At times like this one would expect that the high powered National Disaster Management Authority would automatically lead the charge. Apparently this is not its charter which only requires it to enunciate policy. No wonder, as reported on one of the TV channels, the NDMA remained closed on the weekend as its expertise was either not needed, it did not possess it or simply decided it had no role to play.

Instead, it issues statements like this just short of the disaster: “As a part of our mandate to move away from erstwhile reactive and response centric disaster management to the holistic and proactive management of disasters, we will have to induct S & T tools for undertaking the task of vulnerability analysis and risk management for the people, property and the environment in the pre-disaster scenarios to prioritise mitigation programmes and to build back better in the post-event scenarios.” This convoluted verbiage is unlikely to help in emergencies. Responding to this tragedy, government intends to revise the NDMA Act to give it some executive powers and, one week after the disaster, has appointed a co-ordinator.

No country can ever be adequately prepared for natural disasters but what is needed is a demonstrable ability to move swiftly and mitigate the tragedy. We do not have this ability. Were it not for the bravery and devotion of our Armed Forces and our paramilitary like the ITBP, so many would not have been rescued. Difficult terrain and inclement weather will mean very slow progress despite all efforts.
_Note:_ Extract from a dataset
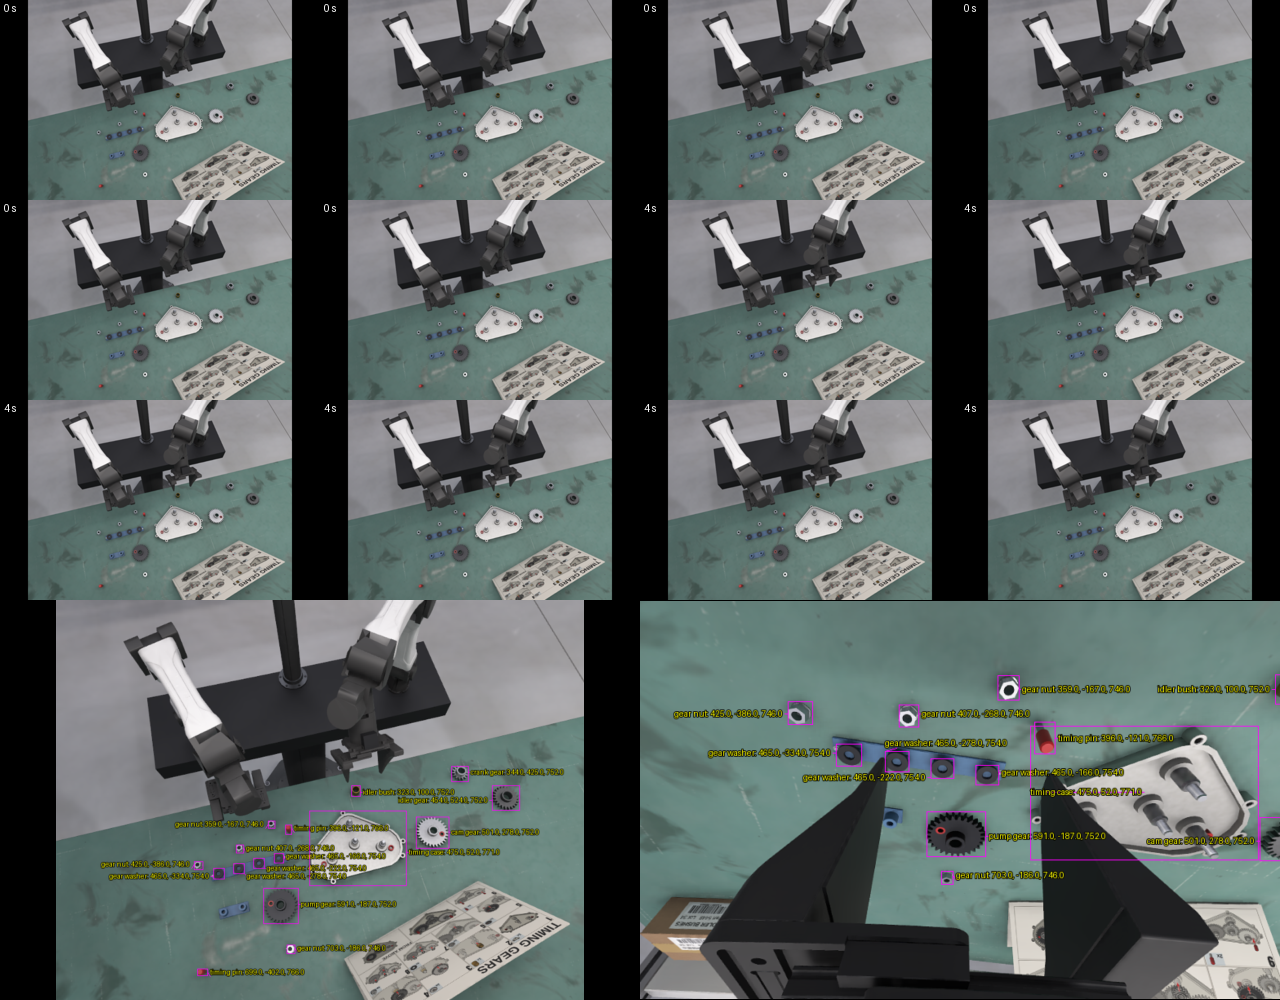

Creating new institutions or merely revising rules will not help solving our many problems. Nation building is serious business but we mostly tinker as the state withers away in a decrepit manner. The first thing our leaders need to do is to debate on real issues that affect all of us and these relate to governance in its broadest meaning. The average man seeks a decent livelihood that improves with time, every day safety, education and health that matter, not his secular or ideological credentials. If our leaders cannot get these small every day things right, how can they ever learn to handle and avert major disasters.

Unless we learn to debate and discuss these issues as our life and death issues we will not even begin to understand the problem much less remedy what is wrong with our systems. Unless we have leaders and governments that are responsive and empathise with the common man instead of merely mouthing tired irrelevant slogans, we will never attain any greatness.